Correctly value your startup job offer
I've recently had a few conversations with friends and colleagues about whether a potential new job at a venture backed startup was worthwhile given the stock options, bonus structure, benefits and salary provided. In all of those conversations, I was surprised at how few people actually applied proper math to evaluate their offer.
It’s common wisdom in the Bay area that working for a startup is far superior to working in a large corporate environment. You're given more freedom, autonomy and responsibility often with the great advantage of reduced salary, increased stress levels, inferior benefits, longer work hours and a promise of winning the lottery via stock options. If you didn't pick up on my sarcasm, then you should probably stop reading at this point.
Working at a startup, whether you're a software engineer, product manager, sales person or designer is hard work. There is significant risk of failure and a great deal of uncertainty. Not everyone thrives in such an environment so its important to truly value your offer beyond what the hype merchants are selling you. Let’s perform a thought experiment to outline the methodology for valuing your offer.
Imagine you have a few years experience working in the latest hot programming language and framework. You live in the San Francisco Bay Area. Your current salary is $125,000 per year and your employer provides complete benefits (medical, dental, vision etc.) as well a 15% salary bonus if you perform at a high level (which you do, because you're pretty good). However, you've grown comfortable in your job, the challenges have all disappeared and you think it’s time to move on to something more challenging & intense, preferably in a startup environment. After a period of job searching you receive an offer from a hot Bay area startup.
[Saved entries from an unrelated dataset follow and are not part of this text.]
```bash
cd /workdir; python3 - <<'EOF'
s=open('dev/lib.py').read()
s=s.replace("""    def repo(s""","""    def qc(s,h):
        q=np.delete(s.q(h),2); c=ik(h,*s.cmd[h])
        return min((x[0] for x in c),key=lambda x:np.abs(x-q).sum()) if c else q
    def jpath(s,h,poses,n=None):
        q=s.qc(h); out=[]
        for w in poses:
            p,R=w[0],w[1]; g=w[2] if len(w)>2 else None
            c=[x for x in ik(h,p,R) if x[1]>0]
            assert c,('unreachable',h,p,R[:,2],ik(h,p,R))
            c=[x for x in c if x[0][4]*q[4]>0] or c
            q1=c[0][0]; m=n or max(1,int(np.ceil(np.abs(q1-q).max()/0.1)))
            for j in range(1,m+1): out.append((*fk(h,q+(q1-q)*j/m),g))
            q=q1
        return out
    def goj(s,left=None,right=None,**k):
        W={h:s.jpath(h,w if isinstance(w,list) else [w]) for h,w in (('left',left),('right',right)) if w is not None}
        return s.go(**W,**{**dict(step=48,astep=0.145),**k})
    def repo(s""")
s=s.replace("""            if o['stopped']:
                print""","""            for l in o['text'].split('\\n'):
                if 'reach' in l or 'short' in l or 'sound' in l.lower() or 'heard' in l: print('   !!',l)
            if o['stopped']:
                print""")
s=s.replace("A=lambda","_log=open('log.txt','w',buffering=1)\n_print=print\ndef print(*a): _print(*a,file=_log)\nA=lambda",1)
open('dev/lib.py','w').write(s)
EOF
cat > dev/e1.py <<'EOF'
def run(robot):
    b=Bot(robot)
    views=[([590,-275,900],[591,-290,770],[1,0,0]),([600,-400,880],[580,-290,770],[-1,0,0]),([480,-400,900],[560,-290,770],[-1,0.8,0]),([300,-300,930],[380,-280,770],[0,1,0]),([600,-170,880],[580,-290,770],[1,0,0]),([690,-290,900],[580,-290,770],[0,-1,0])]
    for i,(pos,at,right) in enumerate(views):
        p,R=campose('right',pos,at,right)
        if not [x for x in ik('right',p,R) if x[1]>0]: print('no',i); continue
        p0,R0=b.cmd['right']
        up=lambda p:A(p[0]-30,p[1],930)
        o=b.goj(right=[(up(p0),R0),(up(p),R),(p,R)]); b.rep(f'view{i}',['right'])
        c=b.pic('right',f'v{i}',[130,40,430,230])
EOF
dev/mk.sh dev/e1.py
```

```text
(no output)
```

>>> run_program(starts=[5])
The position offers $100k base salary, 0.5% equity in the company in the form of stock options, no bonus and a basic (but worse) benefits plan as well as catered lunch. The company is valued currently at $10m, is really sexy and appears in TechCrunch frequently. Should you take the job?
I'm not going to assess the value of taking on new challenges, expanding your professional network, and taking on more responsibility. Nor am I going to assess the value of any potential happiness you might obtain from a new job. I am going to assess the financial aspects of the job offer and how it compares to the existing compensation package.
Immediately you're taking a $25,000 pay cut (and potentially another $18,750 in bonus) in your first year. Most standard startup employment contracts provide a four year vesting period for your stock options (as does this one), so to receive the full distribution of options, you need to stay for four years. Over four years this equates to $100,000 in reduced salary. You may be able to re-negotiate salary after a year or two if the company is doing well, or you might not. Lets assume for now that you won't.
Let’s offset the reduced benefits with the catered meals for simplicity. Evaluating the bonus, you're potentially losing an additional $75,000 over four years. That might seem overly optimistic–some years your employer might not reach its revenue goals and be able to pay the bonus–so lets assume you get it two out of the first three years and you get a smaller amount in the fourth year (giving up an additional $50,000).
Over four years your loss of earnings amounts to approximately $150,000. How much does the startup have to be worth for you to recoup your lost income? Given that your stock options are valued at the current company valuation, the price of the company needs to double for you to earn $50,000 (I'm neglecting liquidation preferences and other common financing terms for ease of calculation). Over 4 years the company would need to be worth at least $40m (and have a liquidity event) for you to be able to recover the lost income. At first glance that doesn't seem so bad, and in fact seems like a pretty decent outcome given that most venture financed startups are looking for 10x growth. The question at this point is, how likely is it?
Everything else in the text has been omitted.